Desde hace algunos años apenas tengo tiempo para leer letra impresa ajena a mi modesta y renqueante obra personal. Añorando tiempos juveniles en que era tan frenético lector, dijo el maduro Papini: "Ya no leo más que lo que necesito para escribir. Soy como un sujeto que sólo comiese para defecar". Sin considerar como puro excremento mi producción escrita, a tanto no llego, algo semejante puedo decir yo. Mas no como regla absoluta. Gracias a un afortunado azar pude leer el verano pasado tu Tranvía a la Malvarrosa -veinte años antes, en él viajaba yo-; y, juntos entre sí, el recuerdo de esa lectura y el contenido de una certera reseña de Jardín de Villa Valeria me han incitado a conocer por dentro tu más reciente libro.Aunque diste mucho de ser crítico literario, podría comentar a mi modo y elogiar con buenas razones el talento estilístico y evocativo con que está escrito; pero prefiero limitarme a glosar personalmente su contenido. Si con acierto o sin él, dígalo el lector de tu libro y de este artículo.

En Jardín de Villa Valeria relatas la peripecia vital de un grupo de jóvenes españoles entre el otoño de 1968 y el de 1982. El prestigio del entonces reciente mayo parisiense y la ya patente declinación del franquismo han promovido en ellos la ilusión de lograr para España y para el mundo -el espíritu del 68 no pedía menos- un inmediato porvenir político y social en el que iban a fundirse la más omnímoda libertad, la más exigente justicia distributiva y la más general alegría de vivir. Algunos son comunistas ortodoxos o maoístas, otros socialdemócratas, otros ácratas o -copio tus denominaciones-, "banderas rojas o troskoeróticos", pero todos coinciden en considerarse "de izquierdas" y "progresistas", expresiones que entonces comienzan a sacralizarse, y en afrontar con entereza el TOP y los Carabancheles de una dictadura que no quiere convertirse en dictablanda.

¿Qué ha sido y qué va a ser de ellos en octubre de 1982, cuando ya parece irreversible la transición y se da por seguro el triunfo del socialismo en las inminentes elecciones generales? Esto: que en una o en otra forma todos han sido deglutidos por la sociedad consumista, hipócrita e injusta contra la que se habían rebelado. Ejecutivos de tal o cual multinacional, profesionales de éxito, profesores universitarios o cineastas, directores generales o aspirantes a serlo en fecha próxima, unos olvidadizos de su pasado, otros con leve, pero bien tolerada conciencia íntima de traición al viejo ideal, todos viven con grata holgura dentro de un mundo en el que creen ver realizarse el llamado "Estado de bienestar". Y a la vez, todos -"éste era el mal de toda una generación", dice textualmente tu relato- contemplan con dolor y confusión cómo sus hijos huyen de la cómoda casa paterna, se hacen drogadictos, acaso homosexuales, quiebran, en definitiva, las normas de la educación entre burguesa y progresista que sus padres han querido darles. Un capítulo trágico -la fugitiva joven cuyo cadáver aparece entre los contenedores del puerto de Hamburgo- y otro grotesco -el falso ingeniero de Caminos que en plena boda burguesa pone en ridículo a sus padres- fueron el significativo punto final de Jardín de Villa Valeria.
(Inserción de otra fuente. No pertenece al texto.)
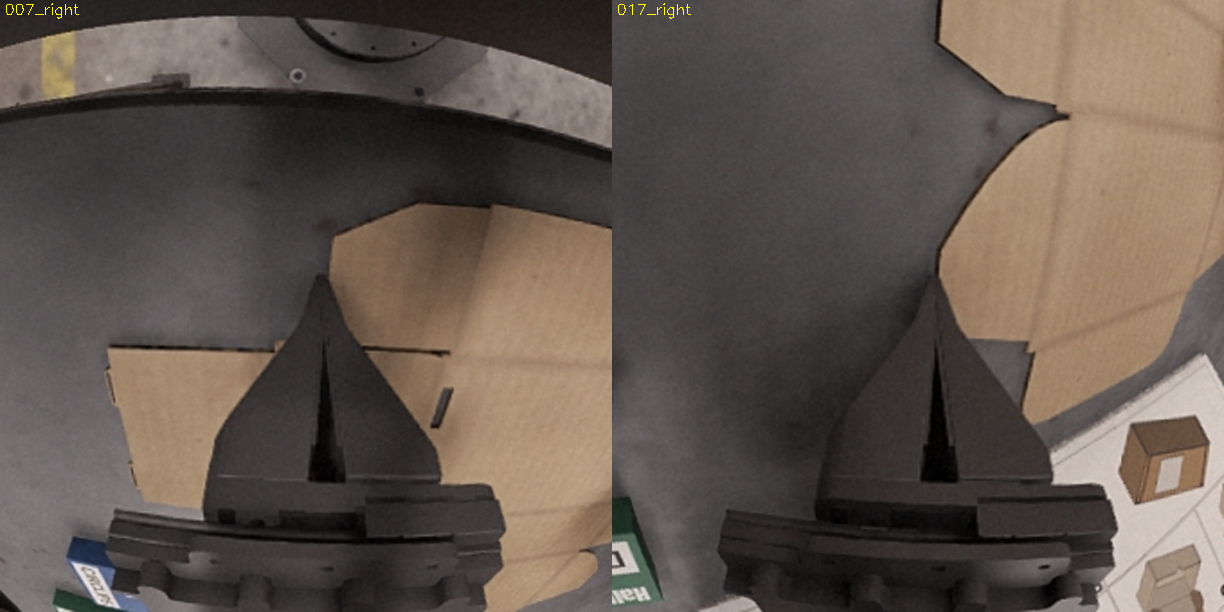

Tres preguntas me sugiere la lectura del patético relato que en ese jardín tiene su escenario principal: el grupo de los jóvenes de Villa Valeria, ¿constituye realmente una generación española?; el fracaso de esa posible generación, más precisamente, de lo que en ella era más noble, ¿tiene precedentes en la historia de España?; en la vida individual y en la colectiva, ¿en qué consiste el fracaso? Trataré de dar mi respuesta.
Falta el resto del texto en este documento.